But around here, we are still in the midst of summer. We call this summer purgatory slog, which is when everyone else has gone back to school, and we haven't even taken our family vacation yet.

All that being said, I'm really happy to be here with you because we are in the middle of our summer quickie series, which is all about actionable self-care that you can put into place now in under 15 minutes a day.

So you can feel better this summer and beyond. Today we are going to be talking about the third part of self-compassion. Go back a couple of weeks and you can find out about part one, which is all about negative self-talk.

Part two is about how everybody sucks; it's not just you, AKA we're all human, common humanity.

And today, we're getting to the third and final step in our new self-compassion practice, which is all about mindfulness. I know it's one of those words that's everywhere, but I think most people are like, I think mindfulness is meditation.

That's part of it. It's not the act of sitting quietly on a cushion with thumbs and middle fingers palms up. If you Google meditation or mindfulness or you look at it on Instagram, a hashtag and you'd be like, oh, so everybody's doing this thing.

In fact, it's less about the sitting and more about what's happening in your mind as you go through your day. So when you're practicing mindfulness, you're able to see objectively your thoughts, your feelings, your reactions, your behavior as if you were a natural third observer.

Where you're like, wow, look at that woman. She is having a tough time and I think she might be hungry, which might be why she's freaking out right now.

Rather than Oh, my God, I'm losing my mind and I am the worst person ever. Mindfulness is one of those things that is a practice. So how do you get to be somebody who can witness their own thoughts, behaviors, and feelings?

Yeah, sometimes it's really that meditation, the sitting meditation, where you just observe your thoughts, which are probably gonna plenty. And don't do anything about them. So I know you're like, what does that mean?

It means when you sit for; I would go with one minute as a beginning practice, maybe work your way up a few weeks later to three minutes. Then after a few weeks after that to five minutes, and eventually you may or may not get to that coveted 20 to 30 minute, twice-a-day sitting practice.

I've been doing this on and off for a decade and a half. And I still benefit most frequently. Like most people doing something for a shorter amount of time, more often than doing that coveted. Perfect practice. Never.

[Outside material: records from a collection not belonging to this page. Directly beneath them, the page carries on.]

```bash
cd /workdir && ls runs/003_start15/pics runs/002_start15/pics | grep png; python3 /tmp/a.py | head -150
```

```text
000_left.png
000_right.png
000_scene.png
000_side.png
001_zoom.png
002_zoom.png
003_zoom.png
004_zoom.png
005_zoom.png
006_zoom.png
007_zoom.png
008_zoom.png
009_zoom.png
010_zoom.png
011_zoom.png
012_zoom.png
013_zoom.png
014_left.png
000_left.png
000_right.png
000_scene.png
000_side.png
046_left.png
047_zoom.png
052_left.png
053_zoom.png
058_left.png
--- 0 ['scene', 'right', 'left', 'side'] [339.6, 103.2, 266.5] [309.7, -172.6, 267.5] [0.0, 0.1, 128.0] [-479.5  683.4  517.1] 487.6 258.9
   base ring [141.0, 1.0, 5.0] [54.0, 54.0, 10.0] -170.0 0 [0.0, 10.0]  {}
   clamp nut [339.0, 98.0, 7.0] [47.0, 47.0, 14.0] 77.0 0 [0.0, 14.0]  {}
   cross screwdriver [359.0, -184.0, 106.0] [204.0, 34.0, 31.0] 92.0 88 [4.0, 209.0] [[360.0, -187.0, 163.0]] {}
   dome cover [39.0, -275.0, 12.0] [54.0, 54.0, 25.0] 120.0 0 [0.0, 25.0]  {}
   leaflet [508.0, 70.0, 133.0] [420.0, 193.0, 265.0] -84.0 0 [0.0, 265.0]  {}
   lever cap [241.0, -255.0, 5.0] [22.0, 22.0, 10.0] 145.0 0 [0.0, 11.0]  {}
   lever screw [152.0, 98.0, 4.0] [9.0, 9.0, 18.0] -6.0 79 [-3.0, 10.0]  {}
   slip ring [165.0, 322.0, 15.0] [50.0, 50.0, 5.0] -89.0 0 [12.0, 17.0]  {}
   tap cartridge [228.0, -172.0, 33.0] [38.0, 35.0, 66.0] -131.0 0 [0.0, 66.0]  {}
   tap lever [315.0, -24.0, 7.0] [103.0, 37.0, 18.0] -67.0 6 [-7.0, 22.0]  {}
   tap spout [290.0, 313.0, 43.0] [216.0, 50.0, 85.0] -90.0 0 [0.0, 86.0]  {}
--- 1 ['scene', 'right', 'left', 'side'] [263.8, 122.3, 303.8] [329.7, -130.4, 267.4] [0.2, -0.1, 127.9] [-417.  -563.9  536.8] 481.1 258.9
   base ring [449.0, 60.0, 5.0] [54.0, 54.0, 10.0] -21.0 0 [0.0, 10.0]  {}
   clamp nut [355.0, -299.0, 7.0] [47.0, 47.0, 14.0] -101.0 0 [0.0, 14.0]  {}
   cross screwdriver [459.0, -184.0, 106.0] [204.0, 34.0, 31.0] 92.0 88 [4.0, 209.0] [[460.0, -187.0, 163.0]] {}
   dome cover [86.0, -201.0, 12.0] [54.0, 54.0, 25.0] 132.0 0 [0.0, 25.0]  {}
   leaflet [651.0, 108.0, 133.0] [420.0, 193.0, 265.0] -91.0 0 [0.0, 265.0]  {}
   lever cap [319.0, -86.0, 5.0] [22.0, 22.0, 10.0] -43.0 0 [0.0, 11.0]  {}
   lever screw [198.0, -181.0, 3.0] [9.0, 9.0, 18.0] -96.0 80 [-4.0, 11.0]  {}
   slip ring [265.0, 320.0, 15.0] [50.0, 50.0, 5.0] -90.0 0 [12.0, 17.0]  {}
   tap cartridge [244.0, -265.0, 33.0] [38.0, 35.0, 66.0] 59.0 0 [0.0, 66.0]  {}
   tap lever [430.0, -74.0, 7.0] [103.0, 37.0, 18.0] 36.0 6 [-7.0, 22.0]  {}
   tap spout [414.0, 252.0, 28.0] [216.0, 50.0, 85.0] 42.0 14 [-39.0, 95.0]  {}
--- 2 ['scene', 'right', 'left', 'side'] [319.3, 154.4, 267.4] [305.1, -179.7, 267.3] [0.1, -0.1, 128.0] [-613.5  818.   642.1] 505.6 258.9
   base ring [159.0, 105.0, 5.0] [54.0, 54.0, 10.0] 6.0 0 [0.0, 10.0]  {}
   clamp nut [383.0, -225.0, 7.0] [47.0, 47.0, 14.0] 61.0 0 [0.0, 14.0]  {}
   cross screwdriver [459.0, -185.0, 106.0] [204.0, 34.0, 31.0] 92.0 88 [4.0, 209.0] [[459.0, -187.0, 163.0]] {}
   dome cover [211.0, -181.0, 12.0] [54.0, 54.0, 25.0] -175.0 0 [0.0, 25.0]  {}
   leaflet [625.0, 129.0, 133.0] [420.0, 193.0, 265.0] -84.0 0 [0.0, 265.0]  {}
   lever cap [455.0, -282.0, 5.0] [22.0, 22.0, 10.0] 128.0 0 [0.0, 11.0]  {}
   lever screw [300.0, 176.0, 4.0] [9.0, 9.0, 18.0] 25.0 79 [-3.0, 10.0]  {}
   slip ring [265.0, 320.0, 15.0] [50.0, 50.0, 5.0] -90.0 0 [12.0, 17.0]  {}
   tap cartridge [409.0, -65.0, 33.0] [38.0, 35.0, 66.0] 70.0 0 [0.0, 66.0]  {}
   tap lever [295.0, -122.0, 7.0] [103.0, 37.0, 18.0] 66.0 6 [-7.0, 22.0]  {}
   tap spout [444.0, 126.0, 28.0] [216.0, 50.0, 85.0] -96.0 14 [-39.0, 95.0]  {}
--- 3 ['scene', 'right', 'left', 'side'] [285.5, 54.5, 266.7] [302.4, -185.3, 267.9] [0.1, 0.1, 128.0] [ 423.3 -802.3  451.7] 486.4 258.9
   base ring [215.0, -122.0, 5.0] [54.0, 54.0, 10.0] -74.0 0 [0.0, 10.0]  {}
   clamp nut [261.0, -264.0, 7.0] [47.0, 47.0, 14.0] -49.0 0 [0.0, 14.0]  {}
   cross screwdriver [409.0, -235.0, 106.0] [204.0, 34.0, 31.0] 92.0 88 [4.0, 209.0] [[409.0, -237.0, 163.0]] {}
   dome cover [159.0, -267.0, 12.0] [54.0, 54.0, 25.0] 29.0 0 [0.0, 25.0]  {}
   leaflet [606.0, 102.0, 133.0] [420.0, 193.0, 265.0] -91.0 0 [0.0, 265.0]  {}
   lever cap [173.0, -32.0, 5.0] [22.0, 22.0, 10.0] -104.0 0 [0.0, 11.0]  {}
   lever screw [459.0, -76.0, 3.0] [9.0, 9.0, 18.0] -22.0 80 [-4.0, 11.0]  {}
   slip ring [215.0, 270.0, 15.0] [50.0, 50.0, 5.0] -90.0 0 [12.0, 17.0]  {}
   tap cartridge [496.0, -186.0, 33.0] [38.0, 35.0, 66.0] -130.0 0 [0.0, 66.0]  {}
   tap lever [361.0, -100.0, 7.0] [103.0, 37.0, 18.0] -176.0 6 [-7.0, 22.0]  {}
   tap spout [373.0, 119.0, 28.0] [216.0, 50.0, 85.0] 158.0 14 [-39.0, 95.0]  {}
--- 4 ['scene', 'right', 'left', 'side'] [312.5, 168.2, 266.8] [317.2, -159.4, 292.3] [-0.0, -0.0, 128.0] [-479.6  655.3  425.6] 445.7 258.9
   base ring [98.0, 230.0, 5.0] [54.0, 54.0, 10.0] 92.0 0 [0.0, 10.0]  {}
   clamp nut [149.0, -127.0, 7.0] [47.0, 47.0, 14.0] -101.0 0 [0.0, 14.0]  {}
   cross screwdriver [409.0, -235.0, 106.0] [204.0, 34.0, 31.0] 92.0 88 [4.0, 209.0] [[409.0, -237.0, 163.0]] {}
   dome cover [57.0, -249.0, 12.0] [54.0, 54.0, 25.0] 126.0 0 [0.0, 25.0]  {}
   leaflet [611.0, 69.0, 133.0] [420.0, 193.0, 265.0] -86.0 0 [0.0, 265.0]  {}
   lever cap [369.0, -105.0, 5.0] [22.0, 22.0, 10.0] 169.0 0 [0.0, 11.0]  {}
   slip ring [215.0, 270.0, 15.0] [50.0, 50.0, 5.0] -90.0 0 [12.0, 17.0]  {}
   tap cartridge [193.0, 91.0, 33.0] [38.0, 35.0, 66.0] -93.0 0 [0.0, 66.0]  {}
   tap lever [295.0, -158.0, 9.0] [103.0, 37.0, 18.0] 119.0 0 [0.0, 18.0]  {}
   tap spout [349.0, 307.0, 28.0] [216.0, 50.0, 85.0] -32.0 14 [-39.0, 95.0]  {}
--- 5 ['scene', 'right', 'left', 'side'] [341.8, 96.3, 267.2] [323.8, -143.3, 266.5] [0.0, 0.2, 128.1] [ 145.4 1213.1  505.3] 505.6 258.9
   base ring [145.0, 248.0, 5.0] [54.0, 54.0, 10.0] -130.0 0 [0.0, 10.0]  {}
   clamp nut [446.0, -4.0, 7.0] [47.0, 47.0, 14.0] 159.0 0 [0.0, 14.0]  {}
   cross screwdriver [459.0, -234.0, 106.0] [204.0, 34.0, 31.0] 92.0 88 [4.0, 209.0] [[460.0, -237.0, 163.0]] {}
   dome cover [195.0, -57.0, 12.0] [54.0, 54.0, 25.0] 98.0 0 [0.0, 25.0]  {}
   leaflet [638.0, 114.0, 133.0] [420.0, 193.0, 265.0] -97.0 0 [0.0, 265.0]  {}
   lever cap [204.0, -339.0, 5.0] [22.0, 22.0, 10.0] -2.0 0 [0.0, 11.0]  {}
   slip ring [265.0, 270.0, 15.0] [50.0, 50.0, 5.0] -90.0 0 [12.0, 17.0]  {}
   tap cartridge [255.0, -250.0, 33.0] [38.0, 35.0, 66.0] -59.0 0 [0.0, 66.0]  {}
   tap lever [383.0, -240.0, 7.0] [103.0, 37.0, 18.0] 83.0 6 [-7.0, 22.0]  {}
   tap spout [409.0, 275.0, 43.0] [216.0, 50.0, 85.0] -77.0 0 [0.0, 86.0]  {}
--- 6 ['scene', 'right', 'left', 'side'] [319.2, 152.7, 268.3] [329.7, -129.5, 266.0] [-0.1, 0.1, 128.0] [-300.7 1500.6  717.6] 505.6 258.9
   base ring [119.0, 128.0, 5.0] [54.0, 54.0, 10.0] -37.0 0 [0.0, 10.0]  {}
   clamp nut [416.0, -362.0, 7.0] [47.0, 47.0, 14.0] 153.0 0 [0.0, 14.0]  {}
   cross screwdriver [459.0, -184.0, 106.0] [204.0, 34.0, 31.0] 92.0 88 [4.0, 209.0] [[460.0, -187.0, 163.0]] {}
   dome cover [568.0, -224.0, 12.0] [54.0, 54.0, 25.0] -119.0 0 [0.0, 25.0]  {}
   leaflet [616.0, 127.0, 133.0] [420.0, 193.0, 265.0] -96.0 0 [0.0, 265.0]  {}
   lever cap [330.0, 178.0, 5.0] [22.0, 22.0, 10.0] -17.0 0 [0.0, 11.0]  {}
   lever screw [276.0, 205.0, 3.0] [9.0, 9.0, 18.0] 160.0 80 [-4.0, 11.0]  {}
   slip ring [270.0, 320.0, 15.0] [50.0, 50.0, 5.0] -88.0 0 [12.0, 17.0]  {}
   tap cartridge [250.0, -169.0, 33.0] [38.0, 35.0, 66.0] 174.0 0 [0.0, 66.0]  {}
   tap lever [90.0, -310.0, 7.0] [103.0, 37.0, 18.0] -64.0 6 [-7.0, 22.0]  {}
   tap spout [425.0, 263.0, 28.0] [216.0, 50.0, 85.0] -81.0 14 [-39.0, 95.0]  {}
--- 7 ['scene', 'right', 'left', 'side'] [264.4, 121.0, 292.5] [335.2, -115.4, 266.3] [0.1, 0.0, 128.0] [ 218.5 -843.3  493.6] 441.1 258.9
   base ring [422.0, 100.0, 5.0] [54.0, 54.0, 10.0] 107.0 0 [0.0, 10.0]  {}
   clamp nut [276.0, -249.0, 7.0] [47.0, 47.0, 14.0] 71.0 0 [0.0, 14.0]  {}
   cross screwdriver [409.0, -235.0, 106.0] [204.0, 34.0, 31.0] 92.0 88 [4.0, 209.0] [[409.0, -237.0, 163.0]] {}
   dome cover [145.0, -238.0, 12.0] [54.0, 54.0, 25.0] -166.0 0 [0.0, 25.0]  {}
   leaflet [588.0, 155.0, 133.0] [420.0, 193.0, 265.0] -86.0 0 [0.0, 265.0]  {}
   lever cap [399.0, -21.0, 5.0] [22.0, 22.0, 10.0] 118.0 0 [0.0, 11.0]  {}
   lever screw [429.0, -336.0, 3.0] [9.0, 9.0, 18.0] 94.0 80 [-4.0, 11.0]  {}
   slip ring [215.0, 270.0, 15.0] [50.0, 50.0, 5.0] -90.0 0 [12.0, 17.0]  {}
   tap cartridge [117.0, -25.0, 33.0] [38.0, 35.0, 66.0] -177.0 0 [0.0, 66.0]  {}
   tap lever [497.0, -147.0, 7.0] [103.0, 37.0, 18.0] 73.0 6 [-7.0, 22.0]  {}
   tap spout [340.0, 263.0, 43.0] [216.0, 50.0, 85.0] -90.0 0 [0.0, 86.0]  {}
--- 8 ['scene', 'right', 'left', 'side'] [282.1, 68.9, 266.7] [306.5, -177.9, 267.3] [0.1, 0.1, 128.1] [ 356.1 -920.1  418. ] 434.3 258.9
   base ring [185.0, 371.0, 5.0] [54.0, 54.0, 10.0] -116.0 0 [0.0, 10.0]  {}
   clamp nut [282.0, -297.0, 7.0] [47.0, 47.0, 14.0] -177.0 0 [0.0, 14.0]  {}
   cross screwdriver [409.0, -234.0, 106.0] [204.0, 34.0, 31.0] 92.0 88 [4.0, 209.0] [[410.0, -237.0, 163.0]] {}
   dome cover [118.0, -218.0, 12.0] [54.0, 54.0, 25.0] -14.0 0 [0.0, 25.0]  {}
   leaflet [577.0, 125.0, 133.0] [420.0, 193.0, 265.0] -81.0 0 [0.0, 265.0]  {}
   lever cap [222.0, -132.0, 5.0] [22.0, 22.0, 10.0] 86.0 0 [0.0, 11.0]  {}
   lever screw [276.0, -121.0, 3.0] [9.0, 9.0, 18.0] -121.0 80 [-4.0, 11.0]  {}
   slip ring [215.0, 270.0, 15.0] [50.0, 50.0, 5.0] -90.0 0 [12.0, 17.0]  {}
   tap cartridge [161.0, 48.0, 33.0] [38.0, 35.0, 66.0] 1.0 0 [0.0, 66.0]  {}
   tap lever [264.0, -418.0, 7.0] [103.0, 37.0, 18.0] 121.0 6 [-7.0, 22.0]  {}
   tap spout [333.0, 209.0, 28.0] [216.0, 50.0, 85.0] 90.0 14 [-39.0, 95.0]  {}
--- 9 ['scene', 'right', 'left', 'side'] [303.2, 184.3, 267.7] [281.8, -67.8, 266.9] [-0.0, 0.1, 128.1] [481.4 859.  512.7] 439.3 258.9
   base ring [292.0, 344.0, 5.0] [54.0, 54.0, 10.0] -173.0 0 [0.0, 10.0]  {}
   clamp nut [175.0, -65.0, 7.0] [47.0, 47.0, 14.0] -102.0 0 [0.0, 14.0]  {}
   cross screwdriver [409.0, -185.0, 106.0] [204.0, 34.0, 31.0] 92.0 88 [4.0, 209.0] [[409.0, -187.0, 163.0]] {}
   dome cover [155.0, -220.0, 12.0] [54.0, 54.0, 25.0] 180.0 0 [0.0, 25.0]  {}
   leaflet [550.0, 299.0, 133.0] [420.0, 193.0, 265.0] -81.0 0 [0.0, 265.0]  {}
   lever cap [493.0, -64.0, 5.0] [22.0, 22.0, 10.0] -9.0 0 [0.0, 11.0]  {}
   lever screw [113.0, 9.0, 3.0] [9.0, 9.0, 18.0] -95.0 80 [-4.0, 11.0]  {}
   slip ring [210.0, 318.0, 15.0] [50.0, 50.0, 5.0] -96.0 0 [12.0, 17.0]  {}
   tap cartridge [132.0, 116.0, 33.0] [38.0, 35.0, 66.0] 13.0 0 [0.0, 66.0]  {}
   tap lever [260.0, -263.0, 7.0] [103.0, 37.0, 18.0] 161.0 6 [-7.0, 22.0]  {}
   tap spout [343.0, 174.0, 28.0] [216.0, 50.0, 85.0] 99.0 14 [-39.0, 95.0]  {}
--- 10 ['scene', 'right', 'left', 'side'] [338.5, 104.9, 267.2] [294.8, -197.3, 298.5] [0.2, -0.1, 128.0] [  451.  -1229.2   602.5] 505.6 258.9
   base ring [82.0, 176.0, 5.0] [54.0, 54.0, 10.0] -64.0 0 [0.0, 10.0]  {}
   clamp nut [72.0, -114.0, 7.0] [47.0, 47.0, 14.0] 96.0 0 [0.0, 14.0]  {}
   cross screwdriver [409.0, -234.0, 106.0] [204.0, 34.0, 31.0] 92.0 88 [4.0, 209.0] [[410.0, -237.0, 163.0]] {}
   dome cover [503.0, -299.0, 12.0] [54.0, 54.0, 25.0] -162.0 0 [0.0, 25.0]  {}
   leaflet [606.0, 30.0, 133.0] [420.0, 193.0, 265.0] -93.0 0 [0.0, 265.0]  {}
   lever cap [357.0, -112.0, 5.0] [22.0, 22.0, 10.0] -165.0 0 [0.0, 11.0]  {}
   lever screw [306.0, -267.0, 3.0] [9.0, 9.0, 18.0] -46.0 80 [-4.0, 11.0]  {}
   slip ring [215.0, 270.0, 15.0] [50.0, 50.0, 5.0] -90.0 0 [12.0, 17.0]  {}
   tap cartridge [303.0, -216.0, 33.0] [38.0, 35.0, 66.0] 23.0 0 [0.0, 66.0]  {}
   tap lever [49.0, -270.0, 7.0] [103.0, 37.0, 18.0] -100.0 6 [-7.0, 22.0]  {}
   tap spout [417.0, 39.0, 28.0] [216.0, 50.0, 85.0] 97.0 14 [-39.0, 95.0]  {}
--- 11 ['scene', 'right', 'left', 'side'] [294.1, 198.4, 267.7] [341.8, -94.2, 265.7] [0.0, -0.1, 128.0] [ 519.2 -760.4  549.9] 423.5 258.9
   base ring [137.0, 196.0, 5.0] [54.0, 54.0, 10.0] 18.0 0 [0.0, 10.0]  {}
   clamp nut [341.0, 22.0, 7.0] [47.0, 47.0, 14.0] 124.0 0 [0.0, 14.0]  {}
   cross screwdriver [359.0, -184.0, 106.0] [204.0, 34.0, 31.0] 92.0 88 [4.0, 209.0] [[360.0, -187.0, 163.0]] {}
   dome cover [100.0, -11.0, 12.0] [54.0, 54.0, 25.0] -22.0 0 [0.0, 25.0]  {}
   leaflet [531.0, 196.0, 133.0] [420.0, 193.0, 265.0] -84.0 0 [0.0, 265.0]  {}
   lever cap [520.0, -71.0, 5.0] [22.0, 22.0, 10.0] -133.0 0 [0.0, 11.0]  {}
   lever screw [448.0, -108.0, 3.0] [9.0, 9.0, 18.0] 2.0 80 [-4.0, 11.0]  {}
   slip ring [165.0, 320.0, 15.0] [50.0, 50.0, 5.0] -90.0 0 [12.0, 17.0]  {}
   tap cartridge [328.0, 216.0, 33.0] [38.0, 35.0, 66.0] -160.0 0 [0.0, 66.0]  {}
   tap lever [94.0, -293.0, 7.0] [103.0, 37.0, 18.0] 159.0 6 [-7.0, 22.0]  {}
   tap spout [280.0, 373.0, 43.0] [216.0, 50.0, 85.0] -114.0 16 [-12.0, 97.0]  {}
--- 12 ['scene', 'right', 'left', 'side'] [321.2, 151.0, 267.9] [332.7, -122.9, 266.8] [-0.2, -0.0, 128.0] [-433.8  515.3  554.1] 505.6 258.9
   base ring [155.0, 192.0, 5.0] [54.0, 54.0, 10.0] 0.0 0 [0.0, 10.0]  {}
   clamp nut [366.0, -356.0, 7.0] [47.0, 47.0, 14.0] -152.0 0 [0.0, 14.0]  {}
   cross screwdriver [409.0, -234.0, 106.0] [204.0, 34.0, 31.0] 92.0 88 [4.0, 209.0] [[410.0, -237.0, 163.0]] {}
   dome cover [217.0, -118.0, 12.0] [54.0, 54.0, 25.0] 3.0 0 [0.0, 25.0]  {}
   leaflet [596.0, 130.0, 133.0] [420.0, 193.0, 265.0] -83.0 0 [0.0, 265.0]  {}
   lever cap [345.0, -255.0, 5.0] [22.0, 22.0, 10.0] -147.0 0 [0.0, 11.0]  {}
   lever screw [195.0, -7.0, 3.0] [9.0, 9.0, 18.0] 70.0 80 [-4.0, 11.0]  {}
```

So what does it look like? For me, a lot of times a meditation practice where I'm building my mindfulness, where I can witness my own thoughts, feelings and behaviors from a neutral objective place.
My meditation practice is in the three to five minute range. I use a variety of apps. My all-time favorite is Headspace still waiting for them to be the sponsor of my life. I've also been dabbling with calm. I've gotten so many people recommending insight timer, but the point is. You don't have even have to do anything.

You could play a song. You could just sit with your timer. You could set a timer that has a clicking noise so that you can go, oh, that's really loud. Huh? And the idea is you're gonna sit. You're not gonna do anything other than sit. You're gonna notice while you're sitting, perhaps that you're sitting and that you have feet and.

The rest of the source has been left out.